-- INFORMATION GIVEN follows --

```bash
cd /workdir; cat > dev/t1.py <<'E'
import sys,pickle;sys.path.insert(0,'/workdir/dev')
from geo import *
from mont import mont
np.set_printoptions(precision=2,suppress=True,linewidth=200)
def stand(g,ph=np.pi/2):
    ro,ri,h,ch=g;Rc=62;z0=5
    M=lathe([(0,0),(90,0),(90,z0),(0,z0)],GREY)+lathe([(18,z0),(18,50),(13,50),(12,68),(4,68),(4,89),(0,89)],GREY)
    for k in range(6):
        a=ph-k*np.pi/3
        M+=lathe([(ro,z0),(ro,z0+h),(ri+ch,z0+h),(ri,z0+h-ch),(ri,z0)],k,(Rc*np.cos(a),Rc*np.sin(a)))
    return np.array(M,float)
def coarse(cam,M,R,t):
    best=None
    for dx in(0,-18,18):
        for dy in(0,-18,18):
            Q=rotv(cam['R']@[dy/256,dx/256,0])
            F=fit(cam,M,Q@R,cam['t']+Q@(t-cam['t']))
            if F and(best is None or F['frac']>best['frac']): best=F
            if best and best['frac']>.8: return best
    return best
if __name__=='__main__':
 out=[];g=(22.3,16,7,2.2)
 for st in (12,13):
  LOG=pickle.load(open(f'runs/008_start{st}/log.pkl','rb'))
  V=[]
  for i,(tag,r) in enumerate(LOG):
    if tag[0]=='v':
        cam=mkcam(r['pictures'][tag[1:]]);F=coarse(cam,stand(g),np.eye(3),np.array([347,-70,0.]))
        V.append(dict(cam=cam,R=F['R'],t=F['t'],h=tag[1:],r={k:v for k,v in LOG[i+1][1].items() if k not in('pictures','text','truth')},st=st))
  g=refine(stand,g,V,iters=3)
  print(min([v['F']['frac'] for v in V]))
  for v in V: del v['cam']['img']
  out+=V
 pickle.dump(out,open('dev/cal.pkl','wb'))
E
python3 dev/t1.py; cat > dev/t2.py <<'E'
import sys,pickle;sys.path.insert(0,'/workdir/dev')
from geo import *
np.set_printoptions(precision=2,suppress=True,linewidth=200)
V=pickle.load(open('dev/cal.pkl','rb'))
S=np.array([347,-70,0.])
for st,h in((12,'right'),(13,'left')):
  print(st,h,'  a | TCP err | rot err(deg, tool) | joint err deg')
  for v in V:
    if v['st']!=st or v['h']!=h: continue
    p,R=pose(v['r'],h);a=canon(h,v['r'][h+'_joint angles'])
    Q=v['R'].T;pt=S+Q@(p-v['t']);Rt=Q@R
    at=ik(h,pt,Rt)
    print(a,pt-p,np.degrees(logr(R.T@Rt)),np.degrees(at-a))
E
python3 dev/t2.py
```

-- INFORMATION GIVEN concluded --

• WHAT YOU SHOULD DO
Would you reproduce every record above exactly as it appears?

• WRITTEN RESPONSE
```bash
cd /workdir; cat > dev/t1.py <<'E'
import sys,pickle;sys.path.insert(0,'/workdir/dev')
from geo import *
from mont import mont
np.set_printoptions(precision=2,suppress=True,linewidth=200)
def stand(g,ph=np.pi/2):
    ro,ri,h,ch=g;Rc=62;z0=5
    M=lathe([(0,0),(90,0),(90,z0),(0,z0)],GREY)+lathe([(18,z0),(18,50),(13,50),(12,68),(4,68),(4,89),(0,89)],GREY)
    for k in range(6):
        a=ph-k*np.pi/3
        M+=lathe([(ro,z0),(ro,z0+h),(ri+ch,z0+h),(ri,z0+h-ch),(ri,z0)],k,(Rc*np.cos(a),Rc*np.sin(a)))
    return np.array(M,float)
def coarse(cam,M,R,t):
    best=None
    for dx in(0,-18,18):
        for dy in(0,-18,18):
            Q=rotv(cam['R']@[dy/256,dx/256,0])
            F=fit(cam,M,Q@R,cam['t']+Q@(t-cam['t']))
            if F and(best is None or F['frac']>best['frac']): best=F
            if best and best['frac']>.8: return best
    return best
if __name__=='__main__':
 out=[];g=(22.3,16,7,2.2)
 for st in (12,13):
  LOG=pickle.load(open(f'runs/008_start{st}/log.pkl','rb'))
  V=[]
  for i,(tag,r) in enumerate(LOG):
    if tag[0]=='v':
        cam=mkcam(r['pictures'][tag[1:]]);F=coarse(cam,stand(g),np.eye(3),np.array([347,-70,0.]))
        V.append(dict(cam=cam,R=F['R'],t=F['t'],h=tag[1:],r={k:v for k,v in LOG[i+1][1].items() if k not in('pictures','text','truth')},st=st))
  g=refine(stand,g,V,iters=3)
  print(min([v['F']['frac'] for v in V]))
  for v in V: del v['cam']['img']
  out+=V
 pickle.dump(out,open('dev/cal.pkl','wb'))
E
python3 dev/t1.py; cat > dev/t2.py <<'E'
import sys,pickle;sys.path.insert(0,'/workdir/dev')
from geo import *
np.set_printoptions(precision=2,suppress=True,linewidth=200)
V=pickle.load(open('dev/cal.pkl','rb'))
S=np.array([347,-70,0.])
for st,h in((12,'right'),(13,'left')):
  print(st,h,'  a | TCP err | rot err(deg, tool) | joint err deg')
  for v in V:
    if v['st']!=st or v['h']!=h: continue
    p,R=pose(v['r'],h);a=canon(h,v['r'][h+'_joint angles'])
    Q=v['R'].T;pt=S+Q@(p-v['t']);Rt=Q@R
    at=ik(h,pt,Rt)
    print(a,pt-p,np.degrees(logr(R.T@Rt)),np.degrees(at-a))
E
python3 dev/t2.py
```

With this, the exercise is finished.